What is going on? How on earth did we get here? Just who do I need to speak to about this?
It really doesn’t get better. There’s a painful skit about a “Gen-Z Hospital”, where everyone, including the doctors, goes around saying “we stan you” and “bestie” (it’s worth noting, however begrudgingly, that not everything awful in this episode is Elon’s fault); there’s a truly horrible sketch where he plays Wario and does a stupid walk and Grimes rocks up for a bit as Princess Peach; there’s a sort of cowboy bit which everyone looks like they’re hating where he has a nice chuckle at his own expense about “electric horses” and not wearing masks; and then he basically plays himself (sorry, Dr Lloyd Ostertag) in the Weekend Update section, where he smirkingly refers to himself as the “Dogefather” (in reference to Dogecoin, a kind of cryptocurrency that his special blessing and is named after a meme, grandpa) and singularly fails to explain what Dogecoin is in any meaningful or comedic way before admitting it’s “a hustle” (a move which caused the cryptocurrency to fall by as much as 35% on Saturday). It’s all lazy, turgid stuff that clearly believes the novelty of Elon Musk’s personality and presence will make up for the lack of anything resembling satire, or hip-ness, or real jokes.

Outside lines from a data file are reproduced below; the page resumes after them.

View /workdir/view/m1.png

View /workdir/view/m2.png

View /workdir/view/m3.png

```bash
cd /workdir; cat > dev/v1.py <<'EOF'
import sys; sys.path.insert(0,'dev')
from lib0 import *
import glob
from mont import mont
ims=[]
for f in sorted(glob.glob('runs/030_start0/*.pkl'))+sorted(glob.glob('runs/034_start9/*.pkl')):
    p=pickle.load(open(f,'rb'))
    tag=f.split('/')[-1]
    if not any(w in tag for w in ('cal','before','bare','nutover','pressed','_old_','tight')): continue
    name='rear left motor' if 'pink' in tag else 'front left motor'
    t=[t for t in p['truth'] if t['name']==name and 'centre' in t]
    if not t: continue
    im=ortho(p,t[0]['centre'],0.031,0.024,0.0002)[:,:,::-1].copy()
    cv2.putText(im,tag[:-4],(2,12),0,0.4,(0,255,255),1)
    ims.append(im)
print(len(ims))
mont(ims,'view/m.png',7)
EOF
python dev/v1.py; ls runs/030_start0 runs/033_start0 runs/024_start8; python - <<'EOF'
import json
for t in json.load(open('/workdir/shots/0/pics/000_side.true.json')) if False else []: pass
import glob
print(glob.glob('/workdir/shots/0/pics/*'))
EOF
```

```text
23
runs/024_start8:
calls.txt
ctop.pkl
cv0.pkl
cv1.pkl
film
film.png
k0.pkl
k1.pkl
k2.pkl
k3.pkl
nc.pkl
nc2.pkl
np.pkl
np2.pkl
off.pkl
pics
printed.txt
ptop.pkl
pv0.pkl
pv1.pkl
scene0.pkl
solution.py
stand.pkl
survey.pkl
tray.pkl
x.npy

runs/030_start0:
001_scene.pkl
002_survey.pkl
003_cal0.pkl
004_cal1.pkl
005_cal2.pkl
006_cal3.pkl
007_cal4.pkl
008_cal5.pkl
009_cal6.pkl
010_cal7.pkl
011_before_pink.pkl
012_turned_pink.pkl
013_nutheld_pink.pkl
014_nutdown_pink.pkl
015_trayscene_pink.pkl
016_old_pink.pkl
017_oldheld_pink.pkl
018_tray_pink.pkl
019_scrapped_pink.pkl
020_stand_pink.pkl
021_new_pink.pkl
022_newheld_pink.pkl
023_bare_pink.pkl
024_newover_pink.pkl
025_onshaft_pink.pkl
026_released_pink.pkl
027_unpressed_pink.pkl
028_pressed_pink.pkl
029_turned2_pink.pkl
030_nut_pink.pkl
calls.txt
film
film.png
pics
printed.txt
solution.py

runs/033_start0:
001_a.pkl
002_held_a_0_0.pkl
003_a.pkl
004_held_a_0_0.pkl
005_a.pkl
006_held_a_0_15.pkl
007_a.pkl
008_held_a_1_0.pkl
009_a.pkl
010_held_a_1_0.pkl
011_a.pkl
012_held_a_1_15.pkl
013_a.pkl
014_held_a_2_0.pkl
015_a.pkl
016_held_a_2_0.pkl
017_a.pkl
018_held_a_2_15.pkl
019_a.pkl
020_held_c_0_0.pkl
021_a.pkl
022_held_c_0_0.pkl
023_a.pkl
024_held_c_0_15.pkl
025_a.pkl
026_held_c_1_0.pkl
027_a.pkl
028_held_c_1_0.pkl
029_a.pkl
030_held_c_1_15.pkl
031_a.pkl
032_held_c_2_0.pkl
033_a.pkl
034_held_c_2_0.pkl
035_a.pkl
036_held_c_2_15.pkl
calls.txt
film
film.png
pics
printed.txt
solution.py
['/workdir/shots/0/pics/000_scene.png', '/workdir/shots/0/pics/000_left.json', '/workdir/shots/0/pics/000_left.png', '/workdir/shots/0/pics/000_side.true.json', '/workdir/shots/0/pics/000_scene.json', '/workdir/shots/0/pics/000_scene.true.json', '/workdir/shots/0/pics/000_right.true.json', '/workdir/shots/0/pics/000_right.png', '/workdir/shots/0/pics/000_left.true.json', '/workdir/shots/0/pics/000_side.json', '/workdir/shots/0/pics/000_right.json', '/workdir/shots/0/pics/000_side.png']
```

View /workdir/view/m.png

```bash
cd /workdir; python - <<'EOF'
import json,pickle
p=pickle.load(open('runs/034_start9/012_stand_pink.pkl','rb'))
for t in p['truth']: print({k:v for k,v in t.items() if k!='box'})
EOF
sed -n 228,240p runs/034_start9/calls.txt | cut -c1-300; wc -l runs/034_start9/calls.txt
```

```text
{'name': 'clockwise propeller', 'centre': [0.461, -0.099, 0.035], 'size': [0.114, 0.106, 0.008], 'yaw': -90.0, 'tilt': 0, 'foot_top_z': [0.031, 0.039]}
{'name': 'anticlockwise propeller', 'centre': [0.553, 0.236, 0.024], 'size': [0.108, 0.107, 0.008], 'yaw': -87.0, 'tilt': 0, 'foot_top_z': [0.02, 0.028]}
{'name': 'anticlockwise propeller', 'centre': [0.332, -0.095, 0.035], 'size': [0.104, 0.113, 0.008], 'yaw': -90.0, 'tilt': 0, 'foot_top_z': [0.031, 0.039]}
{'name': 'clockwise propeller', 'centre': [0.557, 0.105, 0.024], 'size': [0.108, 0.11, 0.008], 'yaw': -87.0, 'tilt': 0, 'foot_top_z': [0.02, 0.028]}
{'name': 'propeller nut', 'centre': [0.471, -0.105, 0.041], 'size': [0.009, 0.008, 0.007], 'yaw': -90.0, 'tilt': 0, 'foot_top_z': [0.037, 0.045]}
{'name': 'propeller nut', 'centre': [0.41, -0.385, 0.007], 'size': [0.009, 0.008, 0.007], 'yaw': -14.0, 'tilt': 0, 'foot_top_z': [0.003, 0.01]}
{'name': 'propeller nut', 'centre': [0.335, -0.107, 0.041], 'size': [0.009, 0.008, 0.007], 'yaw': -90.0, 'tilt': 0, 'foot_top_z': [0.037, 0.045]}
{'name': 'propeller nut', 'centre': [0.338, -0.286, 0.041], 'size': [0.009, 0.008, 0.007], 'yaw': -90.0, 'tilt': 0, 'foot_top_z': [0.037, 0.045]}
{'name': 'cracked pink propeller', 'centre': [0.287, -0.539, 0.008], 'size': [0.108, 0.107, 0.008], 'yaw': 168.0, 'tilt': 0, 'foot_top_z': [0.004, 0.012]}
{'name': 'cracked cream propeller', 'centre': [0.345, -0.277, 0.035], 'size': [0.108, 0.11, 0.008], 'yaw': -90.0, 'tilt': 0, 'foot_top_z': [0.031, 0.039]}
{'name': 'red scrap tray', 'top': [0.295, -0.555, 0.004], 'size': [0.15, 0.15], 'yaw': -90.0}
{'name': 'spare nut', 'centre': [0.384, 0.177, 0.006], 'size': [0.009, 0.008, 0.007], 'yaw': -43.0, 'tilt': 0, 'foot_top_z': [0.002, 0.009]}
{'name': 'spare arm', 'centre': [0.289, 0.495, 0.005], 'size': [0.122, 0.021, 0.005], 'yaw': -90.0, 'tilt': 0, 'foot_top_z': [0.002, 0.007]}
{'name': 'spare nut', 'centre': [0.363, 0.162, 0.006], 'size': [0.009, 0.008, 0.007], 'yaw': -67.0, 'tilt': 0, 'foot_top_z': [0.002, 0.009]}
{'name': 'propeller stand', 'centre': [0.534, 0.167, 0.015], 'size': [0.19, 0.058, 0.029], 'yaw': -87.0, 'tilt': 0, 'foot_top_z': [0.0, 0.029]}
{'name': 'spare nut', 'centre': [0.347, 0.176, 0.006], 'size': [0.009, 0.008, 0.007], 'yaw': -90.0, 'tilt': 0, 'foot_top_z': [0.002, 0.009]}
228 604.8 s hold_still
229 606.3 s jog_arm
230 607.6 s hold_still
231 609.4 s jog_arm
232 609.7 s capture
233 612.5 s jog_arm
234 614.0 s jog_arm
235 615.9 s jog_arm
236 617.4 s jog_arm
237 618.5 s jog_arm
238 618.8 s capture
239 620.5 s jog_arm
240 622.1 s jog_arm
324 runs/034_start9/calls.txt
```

And so on and so forth. Yes it’s badly acted, badly written and no one looks particularly happy. But the reason it’s so immensely bleak is that the whole thing, his jokes about cryptocurrency, his “aren’t I quirky?” shtick, his sporting digs at himself, is an attempt to make us think he has any right to be there. That his presence, the presence of an insanely rich, politically rogue industrialist, on the global stage, on our TV screens, within our entertainment, is a normal thing. And that’s where the danger starts.
SNL has a bad track record with this; Donald Trump hosted in 2015, and then in the run-up to the elections that saw him victorious, they had him portrayed by Alec Baldwin in a series of fairly toothless sketches. And then Donald Trump became president.
Over here, before he became PM, Boris Johnson hosted Have I Got News For You four times, doing the chuckling, bumbling posho bit he now does over piling dead bodies.
It goes without saying that Elon Musk is not quite on a level with the above, not at time of writing anyway. But as said before, there is real danger in implying that money can buy everything, and that it gives anyone the right to be funny, or interesting, or worthy of screen time.
Laughter cannot be bought, and in implying that it can be, a comedy show like SNL runs the risk of kowtowing to a plutocracy that is slowly rendering basically everything meaningless- from our entertainment, to our education, to our democracy.
I’m sure this would be hard for someone like Elon Musk to understand, but comedy is one of those rare things- the more money you spend on it, the less value it has.
“Cursed,” we mutter, hungover, to each other as the fist tightens.
“So, so cursed,” we grimace as the trees rot and the seas dry and the carbon clouds swirl around our ankles.
“I can’t stop thinking about how cursed it was,” as the hand grips our faces and forces our eyes away from the dust we stand on, and up, ever up, towards the cold and distant stars.